Читаем Ginny Gall полностью

He fell in love with Moneen and was smartly rebuffed and ministered his heartbreak by zipping through the little brown biographies of famous americans he got from the school library. He discovered books, real books, as rideable transports into habitable territory. He tried to enter the town library but was turned away. He tried to enroll in the regular colored primary school, walking two miles along Fallin street under the long line of oaks and sycamore trees and past the garages and metal shops and appliance stores, but he was turned away there too; he had no parent or guardian except the state, which paid him little mind, other than being the ready agent of preventing little homeless darkies from getting too fresh. Nobody at either school recognized him as the son of the infamous murderer Cappie Florence, though her crime and flight were an oft-told tale in the negro and white communities.

On the day he showed up at the public school dusty and barefoot carrying in his pocket a case dollar folded small as a quarter, a bill he’d lifted from a drawer in the back office of the Muster General Goods store, and was turned away hurt in his heart, instead of returning to the orphanage he crossed town and walked along Overlook street, the north boundary of Red Row. There, beyond its edge, white enterprise dribbled along past the meatpacking plant and the old deserted fertilizer plant on Supline road to the dusty red-earthed pebbly field used for traveling circuses and revivals. This day the field was occupied by the Clyde Beatty circus.
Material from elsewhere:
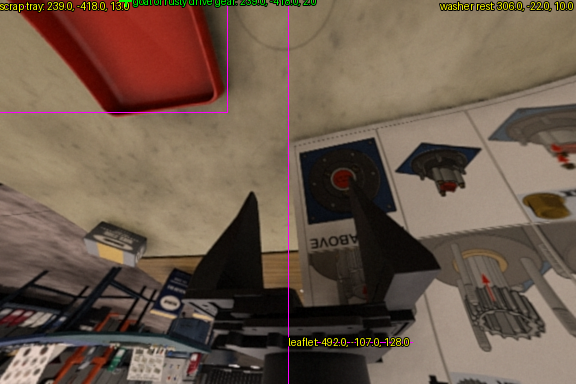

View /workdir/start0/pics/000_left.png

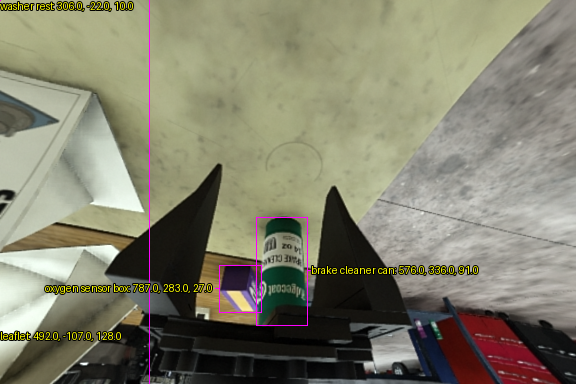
Delvin paid ten cents of his dollar to sit in the africano section, a bank of seats high up under the eaves and far from the band. He was just beginning to enjoy the performance, especially the midgets on unicycles, when the clown parade began. As they began their sniggery stroll, waving and juking and shooting at each other with flower pistols, he grew agitated. He was far away from the sawdust rings, but not too far to see, underneath the clowns’ ribald paint, the faces of watchful, unamused white men. This sight frightened him in a way that made him sick to his stomach. He jumped up and fled the swooping gray tent.

The circus was in the big field across the street from the Constitution Funeral Home, the leading negro funeral home in Chattanooga. Cornelius Oliver, mortician and the proprietor of the Home, the richest africano man in town, a man who even during the Great War bought a new Cadillac every year, which he rode in driven by his chauffeur Willie Burt Collins — Mr. Oliver to the community, Ollie to the white folks — was sitting in his side room speaking in a genial but uncompromising voice to his assistant secretary, Polly, about the perfidy of white folks, and especially the white folks in city government who had promised him that the circus would be moved to a lot on the other side of the quarter, when he caught sight of Delvin in his cropped overalls and the navy sweater he’d pulled off the pile at the H(omeless) A(fricano) house.

“Who is that little boy walking down the middle of the street?” he said. “Come look out here.”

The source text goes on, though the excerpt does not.